Achieving sustainable development goals requires targeting and monitoring sustainable solutions tailored to different social and ecological contexts. A social-ecological systems (SES) framework was developed to help diagnose problems, identify complex interactions, and solutions tailored to each SES. Here we develop a data driven method for upscaling the SES framework and apply it to a context where data is scarce, but also where solutions towards sustainable development are needed. The purpose of upscaling the framework is to create a tool that facilitates decision-making in data-scarce contexts. We mapped SES by applying the framework to poverty alleviation and food security issues in the Volta River basin in Ghana and Burkina Faso. We found archetypical configurations of SES in space, and discuss where agricultural innovations such as water reservoirs might have a stronger impact at increasing food availability and therefore alleviating poverty and hunger. We conclude by outlining how the method can be used in other SES comparative studies.
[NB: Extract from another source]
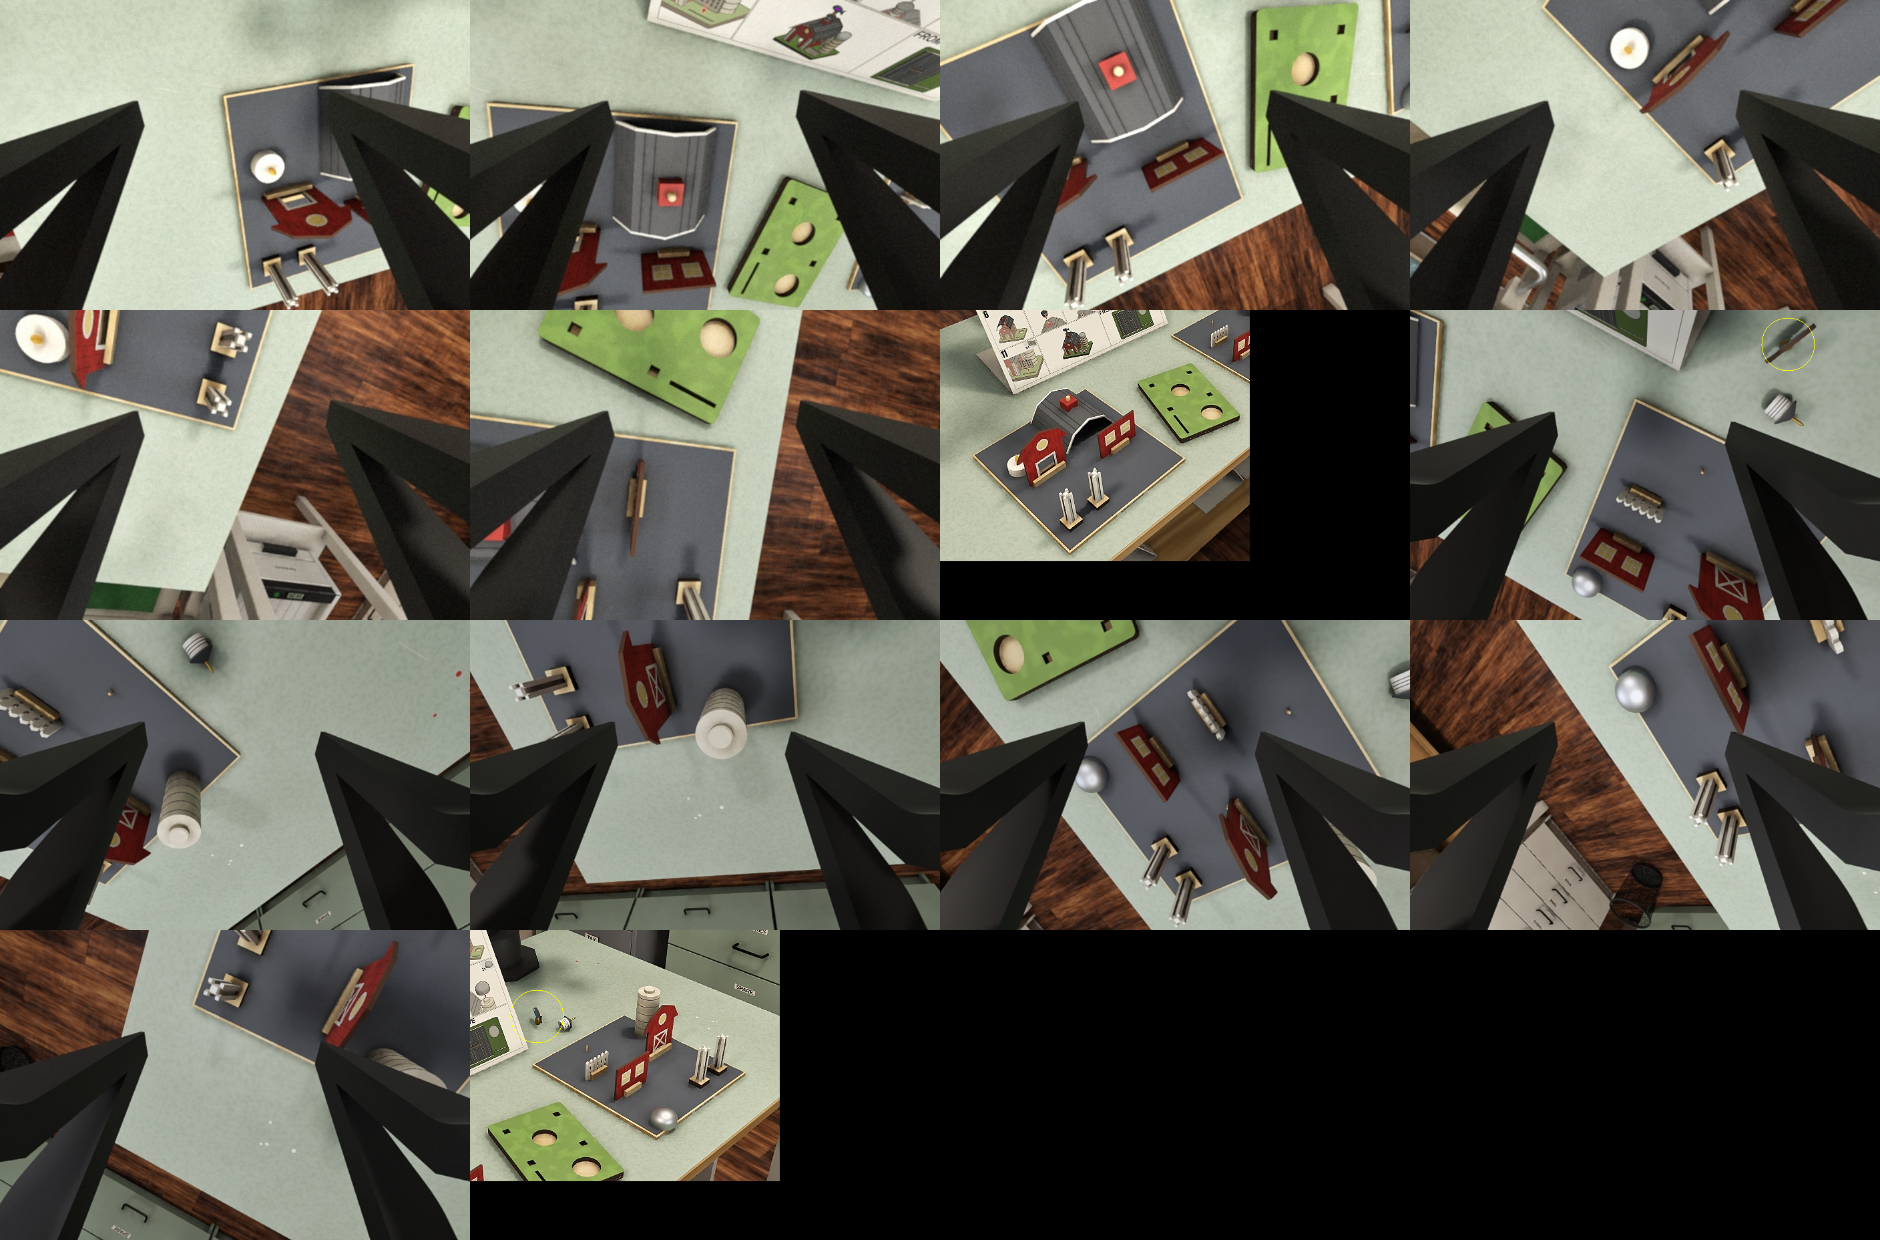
Countries today face the challenge of achieving sustainable development goals, but pathways towards their achievement are context dependent. How to differentiate what works and where is a key challenge in sustainability science. Our paper addresses this challenge by using Ostrom’s social-ecological system’s (SES) framework. The framework was designed to better understand how communities achieve sustainable management of common pool resources, it has been typically applied to local case studies, but their findings are hard to scale up to policy relevant arenas. In our paper we upscale the framework to the Volta basin -a binational watershed between Ghana and Burkina Faso- and use it to better understand where an agricultural intervention such as the construction of water reservoirs can improve food security.
The purpose of the study is developing a data-driven approach to upscale Ostrom’s framework and identify typologies of social-ecological systems. We used state-of-the-art statistical techniques to guide algorithm choices or number of clusters to fit, improving the reproducibility and rigour when compared with previous classifications of social-ecological systems. Our technique can be used in other countries, especially data scarce settings, to track progress towards sustainable development goals at a finer scale than currently measured. We hope the method applied in other settings will help better understand what policies work and where. As a proof-of-concept, we used our classification of social-ecological systems to better understand where future investments in water reservoirs can potentially increase food security in Ghana and Burkina Faso, a region in one of the most arid places of the planet and with severe challenges to achieve the zero hunger SDG.
SES typologies of the Volta basin based on the Ostrom framework and publicly available data. The SES framework was operationalized by analyzing datasets that are used as proxies for Ostrom’s suggested variables at spatial units that correspond to the second administrative level in the Volta river basin, between Ghana and Burkina Faso (A). (B) shows the distribution of each variable and allows for cluster comparison within variable.